Terboven (from the Dutch ter Boven) was born in Essen, Germany, as the son of minor landed gentry of Dutch descent. He served in the German field artillery and nascent air force in World War I and was awarded the Iron Cross, rising to the rank of lieutenant. He studied law and political science at the universities of Munich and Freiburg, where he first got involved in politics.
Nazi Party career
Dropping out of the university in 1923, Terboven joined the NSDAP with member number 25247 and participated in the abortive Beer Hall Putsch in Munich. When the NSDAP was subsequently outlawed, he found work at a bank for a few years before he was laid off in 1925. He then went to work full-time for the Nazi party. Terboven helped establish the party in Essen and became Gauleiter there in 1928. From 1925 on he was part of the Sturmabteilung, in which he reached the rank of Obergruppenführer by 1936. On 29 June 1934, Terboven married Ilse Stahl, Joseph Goebbels' former secretary and mistress. Adolf Hitler was the guest of honour at the wedding. Terboven was made Oberpräsident der Rheinprovinz in 1935 and developed a reputation as a petty and ruthless tyrant.
Rule of Norway
Terboven (seated 2nd from right) with Quisling, Himmler and von Falkenhorst. Terboven was made Reichskommissar for Norway on 24 April 1940, even before the military invasion was completed on 7 June 1940. He moved into the Norwegian crown prince's residence at Skaugum in September 1940 and made his headquarters in Stortinget (the Norwegian parliament buildings). Ilse and their daughter Inge did not accompany him to Norway, remaining in Germany. Terboven only had supervisory authority over the civilian administration in Norway. The German civilian administration did not rule Norway directly, however, and remained relatively small. Daily affairs were managed by the existing Norwegian state administration, headed by an acting cabinet and then by the Quisling cabinet. Terboven did not have authority over the 400,000 regular German Army forces stationed in Norway which were under the command of General Nikolaus von Falkenhorst, but he did command a personal force of around 6,000 men, of whom 800 were part of the secret police. In contrast to the military forces commanded by Falkenhorst, which aimed to reach an understanding with the Norwegian people and were under orders by Falkenhorst to treat Norwegians with courtesy, Terboven behaved in the same petty and ruthless way he did as governor of the Rheinprovinz, and was widely disliked, not only by the Norwegians, but also by many Germans. From 1941, he increasingly focused on crushing the irregular military resistance against the Germans, declaring martial law in Trondheim in 1942, and ordering the destruction of Telavåg. Goebbels expressed annoyance in his diary about what he called Terboven's "bullying tactics" against the Norwegians, as they alienated the population against the Germans. Terboven nevertheless remained in ultimate charge of Norway until the end of the war in 1945, even after the proclamation of a Norwegian puppet regime under Vidkun Quisling, the Quisling government. On 18 December 1944, Falkenhorst was dismissed from his command for opposing certain radical policies of Terboven. As the tide of the war turned against Germany, Terboven's personal aspiration was to organise a "Fortress Norway" (Festung Norwegen) for the Nazi regime's last stand. Hitler's successor, Admiral Dönitz, dismissed Terboven from his post as Reichskommissar on 7 May, transferring his powers to General Böhme.
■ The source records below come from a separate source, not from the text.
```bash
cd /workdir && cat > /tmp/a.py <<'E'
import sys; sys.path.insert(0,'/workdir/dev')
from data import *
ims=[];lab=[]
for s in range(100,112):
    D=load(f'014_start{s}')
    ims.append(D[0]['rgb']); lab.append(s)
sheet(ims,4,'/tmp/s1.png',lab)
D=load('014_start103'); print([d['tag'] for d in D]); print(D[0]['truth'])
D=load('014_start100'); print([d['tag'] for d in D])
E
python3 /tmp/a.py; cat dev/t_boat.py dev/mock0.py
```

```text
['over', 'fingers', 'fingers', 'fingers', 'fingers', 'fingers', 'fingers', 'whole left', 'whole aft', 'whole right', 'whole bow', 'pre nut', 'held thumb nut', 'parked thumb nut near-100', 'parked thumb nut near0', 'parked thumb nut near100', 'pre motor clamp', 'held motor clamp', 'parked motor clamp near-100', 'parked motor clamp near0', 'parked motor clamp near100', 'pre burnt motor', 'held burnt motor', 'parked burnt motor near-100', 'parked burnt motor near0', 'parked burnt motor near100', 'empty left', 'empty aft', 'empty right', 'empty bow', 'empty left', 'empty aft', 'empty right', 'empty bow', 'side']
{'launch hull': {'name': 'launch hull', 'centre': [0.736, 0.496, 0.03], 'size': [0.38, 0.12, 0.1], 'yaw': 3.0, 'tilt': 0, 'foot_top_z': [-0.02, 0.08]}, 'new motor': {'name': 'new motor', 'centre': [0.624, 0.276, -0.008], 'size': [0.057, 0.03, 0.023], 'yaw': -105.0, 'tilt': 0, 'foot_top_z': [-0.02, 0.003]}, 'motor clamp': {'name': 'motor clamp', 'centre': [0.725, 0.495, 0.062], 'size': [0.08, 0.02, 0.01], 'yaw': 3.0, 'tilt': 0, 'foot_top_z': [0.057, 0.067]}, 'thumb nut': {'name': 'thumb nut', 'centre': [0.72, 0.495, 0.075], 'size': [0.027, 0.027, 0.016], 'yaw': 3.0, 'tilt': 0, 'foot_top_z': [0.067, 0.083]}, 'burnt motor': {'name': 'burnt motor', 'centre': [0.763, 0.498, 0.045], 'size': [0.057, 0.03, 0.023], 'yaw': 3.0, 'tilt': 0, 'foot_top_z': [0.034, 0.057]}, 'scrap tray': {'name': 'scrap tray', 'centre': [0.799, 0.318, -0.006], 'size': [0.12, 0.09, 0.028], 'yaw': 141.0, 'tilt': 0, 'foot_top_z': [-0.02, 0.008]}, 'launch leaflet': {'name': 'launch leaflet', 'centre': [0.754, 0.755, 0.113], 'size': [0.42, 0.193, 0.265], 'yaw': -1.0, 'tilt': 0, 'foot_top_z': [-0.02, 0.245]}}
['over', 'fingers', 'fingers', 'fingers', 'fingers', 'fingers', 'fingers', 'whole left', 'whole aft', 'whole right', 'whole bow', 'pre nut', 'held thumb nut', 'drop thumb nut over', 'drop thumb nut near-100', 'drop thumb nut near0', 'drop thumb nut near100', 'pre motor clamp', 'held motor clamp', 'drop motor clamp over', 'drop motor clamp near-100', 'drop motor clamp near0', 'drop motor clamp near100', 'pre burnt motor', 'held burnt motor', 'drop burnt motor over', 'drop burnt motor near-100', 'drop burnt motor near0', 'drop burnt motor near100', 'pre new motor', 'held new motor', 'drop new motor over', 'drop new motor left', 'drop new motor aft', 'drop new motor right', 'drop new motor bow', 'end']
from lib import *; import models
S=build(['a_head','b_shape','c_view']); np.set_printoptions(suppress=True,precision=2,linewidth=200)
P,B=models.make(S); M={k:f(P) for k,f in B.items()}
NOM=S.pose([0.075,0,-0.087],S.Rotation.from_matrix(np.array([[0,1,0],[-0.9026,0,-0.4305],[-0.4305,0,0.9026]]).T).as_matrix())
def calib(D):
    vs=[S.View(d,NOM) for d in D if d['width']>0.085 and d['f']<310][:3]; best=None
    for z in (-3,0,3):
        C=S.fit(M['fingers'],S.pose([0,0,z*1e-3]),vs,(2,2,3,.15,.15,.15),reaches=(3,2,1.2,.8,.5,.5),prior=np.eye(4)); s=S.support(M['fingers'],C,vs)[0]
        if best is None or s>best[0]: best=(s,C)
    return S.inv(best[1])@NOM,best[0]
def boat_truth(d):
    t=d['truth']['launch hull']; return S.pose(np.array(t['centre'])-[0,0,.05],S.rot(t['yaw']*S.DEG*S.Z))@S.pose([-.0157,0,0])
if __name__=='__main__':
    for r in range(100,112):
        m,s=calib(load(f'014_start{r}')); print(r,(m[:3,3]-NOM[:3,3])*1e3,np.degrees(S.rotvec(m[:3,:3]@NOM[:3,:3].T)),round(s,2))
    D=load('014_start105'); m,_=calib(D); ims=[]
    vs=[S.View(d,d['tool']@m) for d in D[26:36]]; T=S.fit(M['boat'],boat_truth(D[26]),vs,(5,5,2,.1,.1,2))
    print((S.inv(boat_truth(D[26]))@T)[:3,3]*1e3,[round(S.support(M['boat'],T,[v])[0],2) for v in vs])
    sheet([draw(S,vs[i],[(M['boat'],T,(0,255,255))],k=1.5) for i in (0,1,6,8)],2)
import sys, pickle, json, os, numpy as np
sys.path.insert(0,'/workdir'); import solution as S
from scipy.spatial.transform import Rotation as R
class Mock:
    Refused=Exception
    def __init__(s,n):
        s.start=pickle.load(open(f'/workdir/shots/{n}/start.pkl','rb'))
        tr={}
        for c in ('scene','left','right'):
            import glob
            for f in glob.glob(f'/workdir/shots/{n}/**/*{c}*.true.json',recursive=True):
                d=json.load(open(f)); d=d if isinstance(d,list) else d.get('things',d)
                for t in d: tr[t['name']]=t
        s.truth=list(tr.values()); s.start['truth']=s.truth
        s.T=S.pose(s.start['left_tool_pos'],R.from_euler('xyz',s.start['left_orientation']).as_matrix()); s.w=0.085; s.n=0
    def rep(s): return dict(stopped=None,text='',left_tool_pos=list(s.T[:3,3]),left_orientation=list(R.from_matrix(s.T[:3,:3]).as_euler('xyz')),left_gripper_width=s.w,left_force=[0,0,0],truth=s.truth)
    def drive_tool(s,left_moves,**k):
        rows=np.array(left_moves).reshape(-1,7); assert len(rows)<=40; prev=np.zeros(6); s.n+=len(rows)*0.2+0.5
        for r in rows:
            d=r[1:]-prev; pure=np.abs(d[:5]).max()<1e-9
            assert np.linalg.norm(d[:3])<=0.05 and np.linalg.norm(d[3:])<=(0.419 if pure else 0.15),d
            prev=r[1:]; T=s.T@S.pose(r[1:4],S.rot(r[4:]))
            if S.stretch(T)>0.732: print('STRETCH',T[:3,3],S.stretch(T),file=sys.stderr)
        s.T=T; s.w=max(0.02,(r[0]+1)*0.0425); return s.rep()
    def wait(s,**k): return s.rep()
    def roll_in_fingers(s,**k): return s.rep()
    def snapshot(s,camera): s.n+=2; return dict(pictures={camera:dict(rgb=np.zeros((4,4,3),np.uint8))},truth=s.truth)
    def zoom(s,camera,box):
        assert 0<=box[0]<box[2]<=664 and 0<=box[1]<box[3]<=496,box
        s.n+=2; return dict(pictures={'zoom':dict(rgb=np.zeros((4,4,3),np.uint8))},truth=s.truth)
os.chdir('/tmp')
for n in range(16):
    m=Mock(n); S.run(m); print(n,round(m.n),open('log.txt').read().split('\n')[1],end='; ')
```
Impact of his rule on prison camps
Terboven also planned concentration camps in Norway, establishing Falstad concentration camp near Levanger and Bredtvet concentration camp in Oslo in late 1941. On 18 July 1942 the Beisfjord massacre occurred. Terboven ordered the massacre a few days earlier. In July 1942 at least one German guard employed by the Korgen prison camp was killed. The commandant ordered retribution: execution by gunfire for "39 prisoners at Korgen and 20 at Osen"; in the days that followed, Terboven also ordered retribution: around 400 prisoners shot and killed in various camps.
With the announcement of Germany's surrender, Terboven committed suicide on 8 May 1945 by detonating 50 kg of dynamite in a bunker on the Skaugum compound. He died alongside the body of Obergruppenführer Wilhelm Rediess, SS and Police Leader and commander of all SS troops in Norway, who had shot himself earlier. His family survived him in West Germany, and Ilse died in 1972.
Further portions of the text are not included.